There are moments of exhilaration of spirit, and we may be thankful for them; as when Jacob had so lately, in the preceding chapter, said, "This is God's host;" and again, "I have seen God face to face, and my life is preserved." These are moments of exhilaration of spirit. But then, they may be only refreshments, and not solid edification. And sad indeed it is to see a saint after them returning so quickly to himself. "Where is then the blessedness ye spake of?"

And who will trust his own heart, when we thus see that Jacob's was so untrue? Jacob had lost the knowledge of God's name. He had to inquire after it, instead of using it and enjoying it. That name was "Almighty," the name that told him of all-sufficiency for all his need. But Jacob had lost it in chap. xxxii., and he is not as one who had recovered it in chap. xxxiii. He is contriving for himself. And we may, in like manner, lose the name that has been revealed to us. That name is "Father"--a name that may give abiding calmness and strength and liberty to the soul. It prepares a home for the heart. "He that dwelleth in love dwelleth in God." This home is enough to make our joy full, as John speaks. And though we may be under His hand for discipline, as Jacob was, still we are to know the power of that name, the full, secret, unchanging love of a father. Like Jacob in these two chapters, we have lost the name of God, if it be not thus with our souls. "Ye have forgotten the exhortation that speaketh unto you as unto children," says the apostle to us. And Jacob, therefore, may be no longer such a wonder to us, but we may the rather at times be a wonder to ourselves.

After this, in his journey onward from the place where he and Esau parted, he reaches Succoth, and then Shechem, and we may say, he had then returned to Canaan. But it is only still worse and worse with him. He seems for a while to have entirely forgotten himself and the call of God. And mischief must follow this. Consistency with our calling is looked for. We are all, it may be in a thousand ways, untrue to it; but if it be willingly disregarded by an easy, relaxing conscience, the commonest moral defences may soon give way. Truth and integrity may be forced to yield, and such pollutions may at last be found, that would not, as the apostle speaks, be named among the Gentiles.

At Succoth, where our patriarch first arrived, he builds a house; and then at Shalem, in Shechem, he buys a field--what Abraham and Isaac, truer to the call of God, never did, and never would have done. How could he count on moral security under such circumstances? The tent had been exchanged for a house, and the pilgrim stranger had become a citizen and a freeholder. Was not all this a forgetting of himself under the call of God? The Lord, long after this, lets David know, by His servant Nathan, that there was a difference between a house and a tent, and that He would have that difference maintained. 1 Chron. xvii. But here at Succoth, Jacob violates this. So also it is the divine memorial of the patriarchs in their purity, that they dwelt in tents (Heb. xi. 9); but here at Succoth, Jacob willingly forfeits that memorial. And again, the Lord did not give Abraham so much land as to set his foot on (Acts vii. 5); but here at Shalem in Shechem, Jacob, in spite of this, will have a parcel of ground, and buy it for an inheritance.

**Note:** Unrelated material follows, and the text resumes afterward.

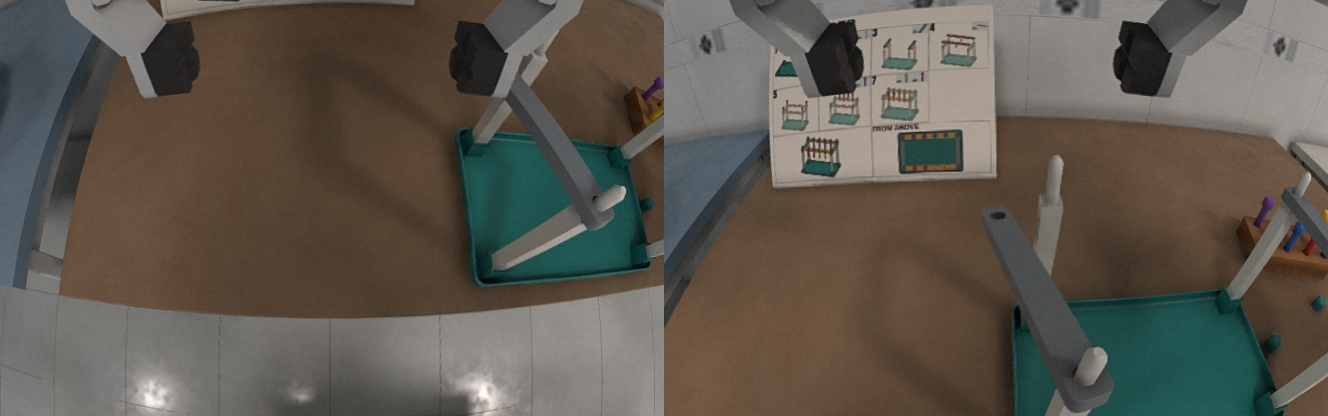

The altar, which comes next, in the catalogue, to the house and the field, may appear at first to be a relief and a sanctifier, the one good thing in the midst of corruption. But it is, perhaps, the worst of all. It was not raised to Him who had appeared to him. There had been no communion between the Lord and Jacob, at either Succoth or Shechem. Shechem was not Bethel, and this parcel of ground, where El-elohe-Israel was raised, was not the place of stones and destitution, where abounding grace had shone from an open heaven on the unfriended head of the patriarch, but the parcel of a field which Jacob had bought of the children of Hamor, the father of Shechem. It was raised, not by a heavenly stranger to the God who visited him, but in the midst of the uncircumcised. It looks like an attempt to get the Lord's sanction of Jacob's loss of his separated, pilgrim, Nazarite character; to link His name and His worship with that on which His judgment was resting, and toward which His long-suffering was shown till iniquity was full.